OPINION:
The Congressional Budget Office released its latest national fiscal outlook last week, and it should serve as an iPhone-style emergency alert for lawmakers. The key takeaway: The United States is on the verge of a debt spiral unless it immediately gets its fiscal house in order.
The CBO reveals that interest on the $34 trillion national debt is now so great that it’s the primary driver of annual deficits going forward. Interest payments will exceed the entire defense budget this year and reach $1 trillion next year.
To the extent that they admit the nation has a fiscal problem, Democrats and the mainstream media blame tax cuts, especially the Tax Cuts and Jobs Act passed in 2017 under then-President Donald Trump.
“It’s the revenue shortfall, stupid,” a group that advocates high taxes said last year. A widely cited Center for American Progress report asserts that this law cost the nation approximately $1.7 trillion in revenue through 2023.
Expect this scapegoating to increase in the months and years ahead as the fiscal crisis becomes impossible to ignore and the individual and small-business provisions of the law come up for renewal.
This tax shortfall argument, however, has no basis in reality. The CBO numbers clearly show that government spending, not tax revenue, is responsible for the unsustainable debt and deficit.
In 2017, the year before the Tax Cuts and Jobs Act took effect, the federal government brought in $3.3 trillion in tax revenue. Six years later, in 2023, it took in $4.4 trillion — a 33% increase. Even accounting for historic inflation, real tax revenue is still significantly higher than it was in 2017.
The CBO projects tax revenue will grow by 45% to $6.4 trillion by the end of the decade. In other words, as President John F. Kennedy said decades ago, tax cuts increase tax revenue.
Measured as a share of the economy, tax revenue averaged 17% of gross domestic product in the years since the TCJA was passed, the same share as in 2017, and would have been higher if not for the pandemic and associated economic shutdowns. The CBO projects the tax share to grow in the years ahead.

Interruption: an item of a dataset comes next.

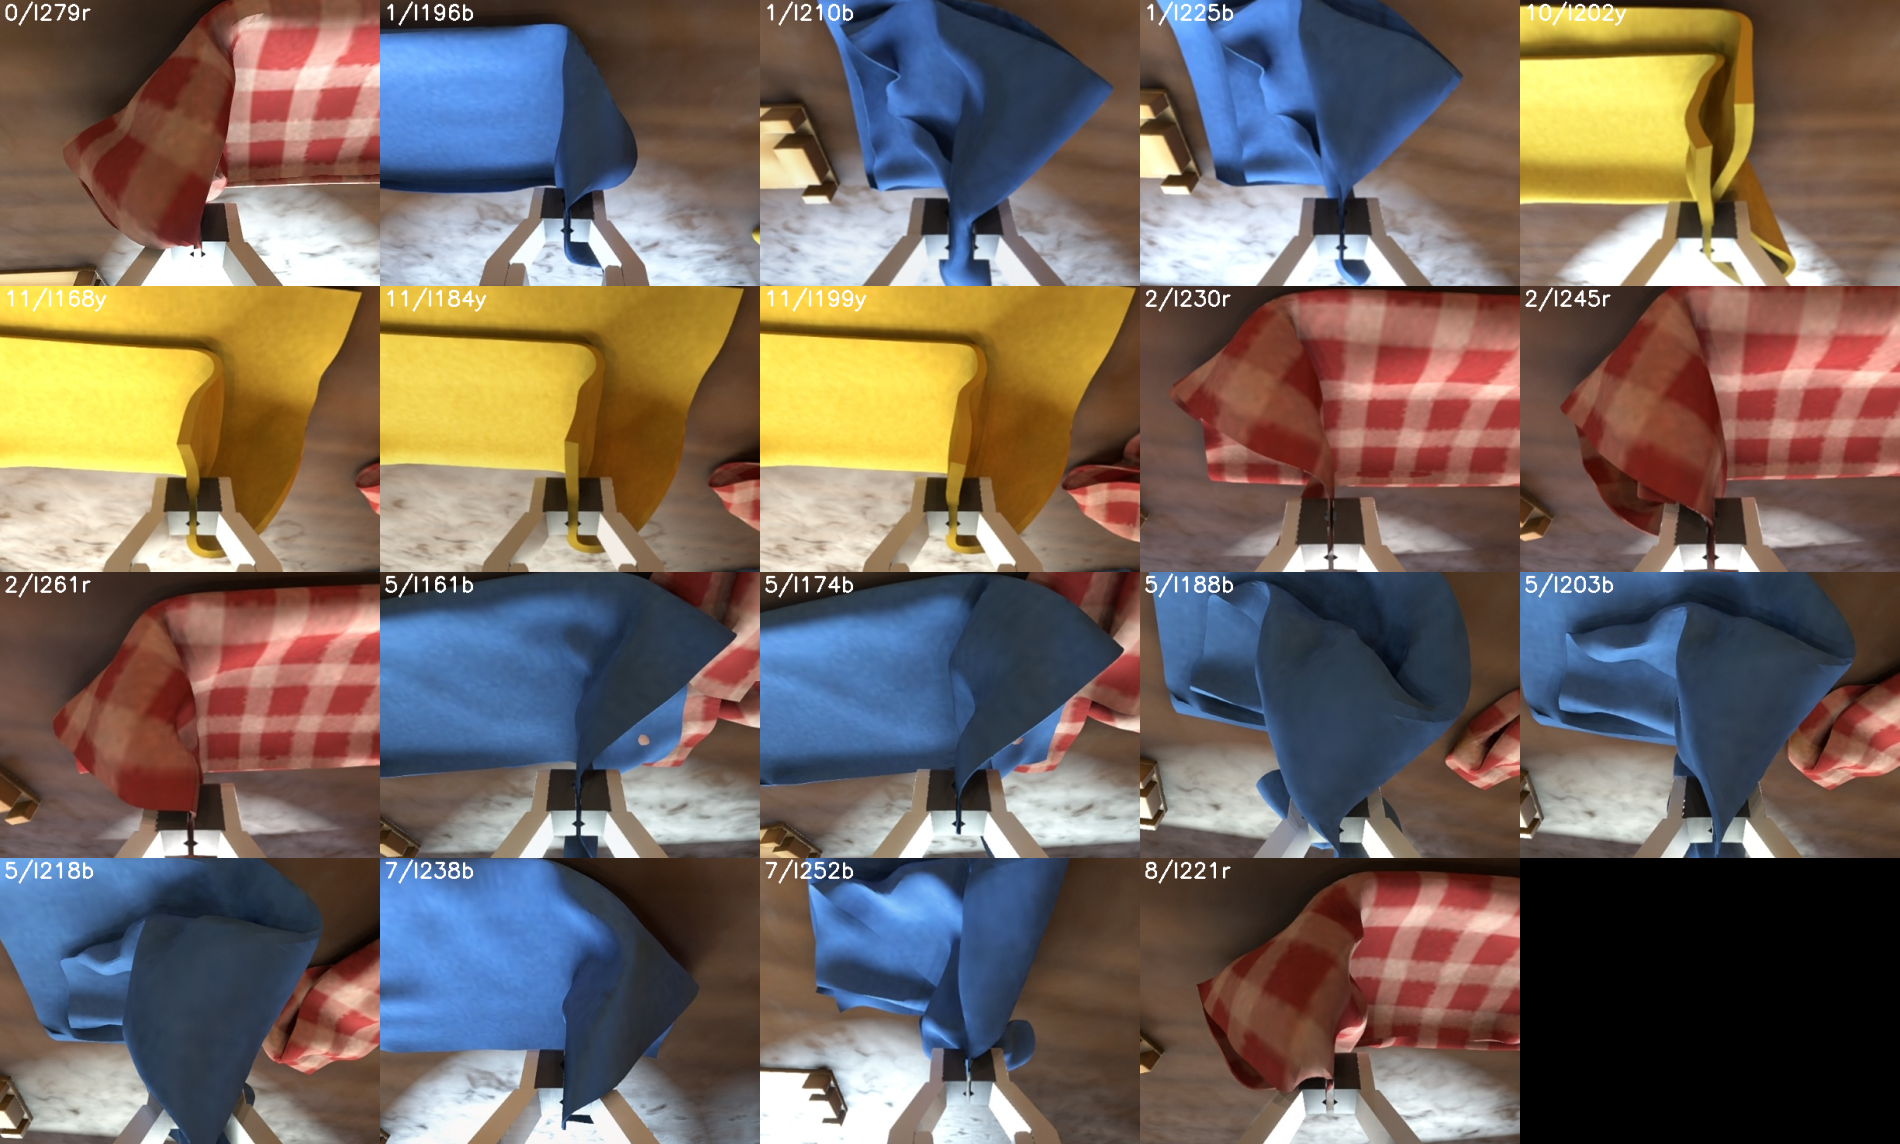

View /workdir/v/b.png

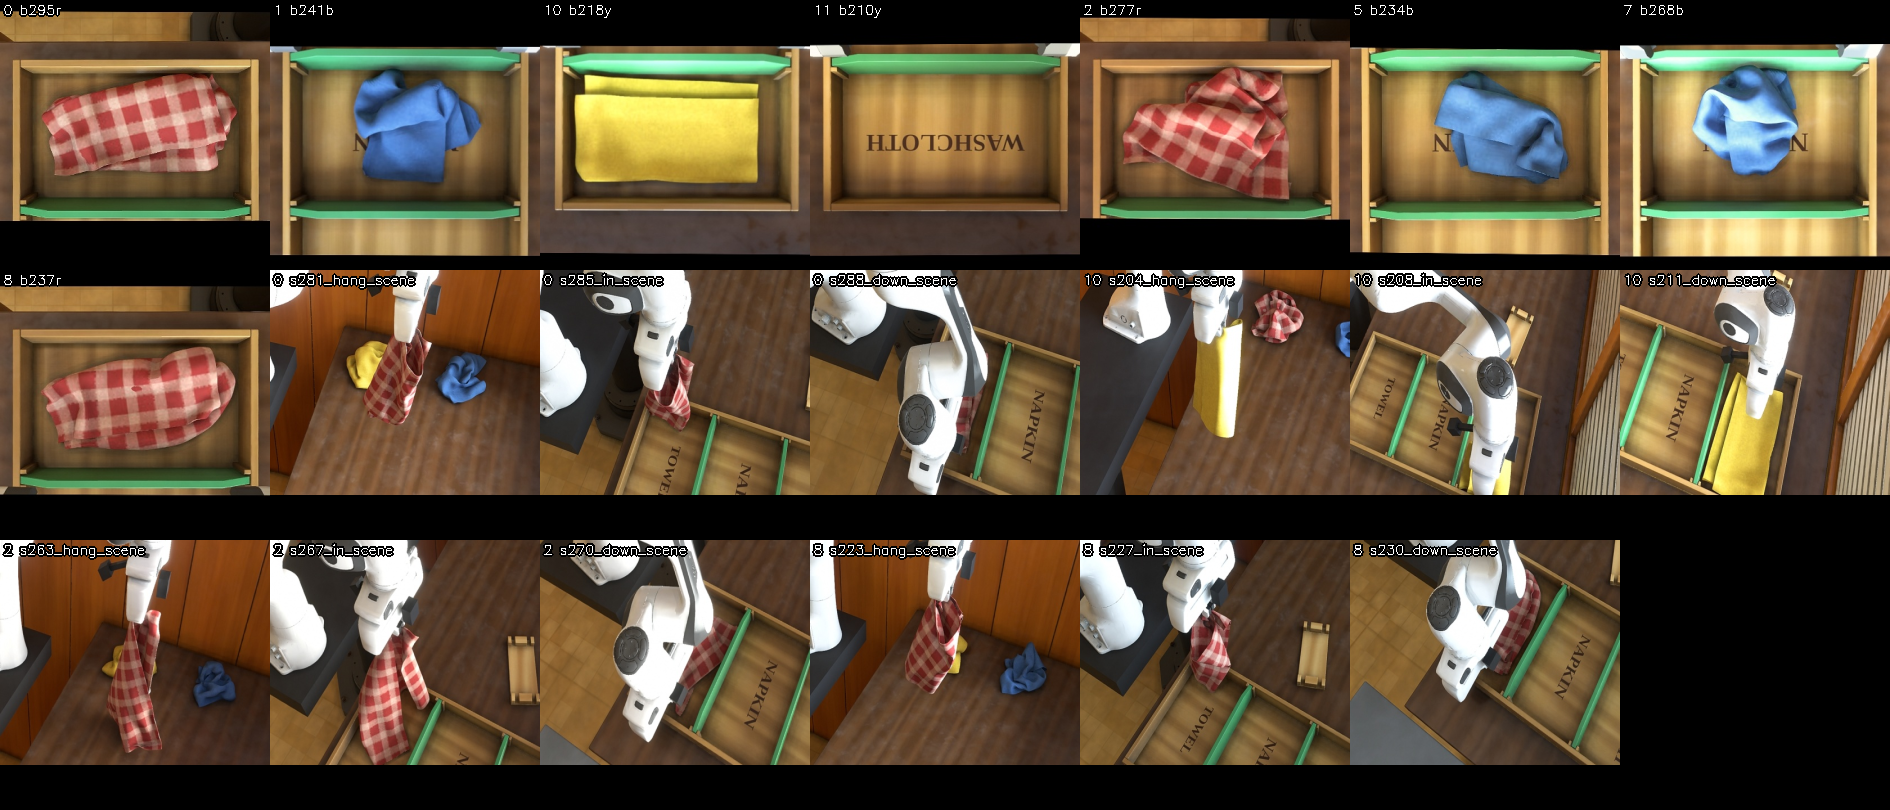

So much for progressives’ claim that tax cuts caused the fiscal crisis. The figures show they didn’t even contribute to it.
The fiscal crisis is solely due to reckless government spending. Government expenditures grew from $4 trillion in 2017 to $6.1 trillion in 2023, an increase of more than 50%. In classic Washington fashion, the $6 trillion-plus COVID-19 spending blowout years essentially became the new budget baseline. The government spending ratchet moves in only one direction.
As a result, the deficit increased from a high if manageable $700 billion in 2017 to an outrageous $1.7 trillion in 2023. The nation is on track for a $2 trillion deficit this year, and the CBO projects annual deficits to grow even higher in the years to come.
Identifying spending as the sole culprit of the fiscal mess is crucial as Congress looks to extend the Tax Cuts and Jobs Act. The House of Representatives recently passed legislation extending expensing provisions of the act through 2025, the year that the rest of the law’s individual and small-business tax cuts are to expire.
On paper, these expensing extensions are paid for by ending the COVID-era employee retention tax credit. But as this data shows, tax cuts pay for themselves. Based on this reality, lawmakers should quickly move to extend the Tax Cuts and Jobs Act in a clean bill without any fear of worsening the deficit.
To get the nation’s fiscal house in order and prevent the coming debt crisis, Congress must immediately cut spending. Returning spending to pre-pandemic levels can eliminate the deficit and begin to address the debt.
The fiscal fight will be one of the defining political issues of the generation. As lawmakers prepare for battle, they should arm themselves with the knowledge that tax cuts didn’t cause the problem and tax increases aren’t needed to solve it.
• Alfredo Ortiz is president and CEO of the Job Creators Network, author of “The Real Race Revolutionaries,” and co-host of the “Main Street Matters” podcast.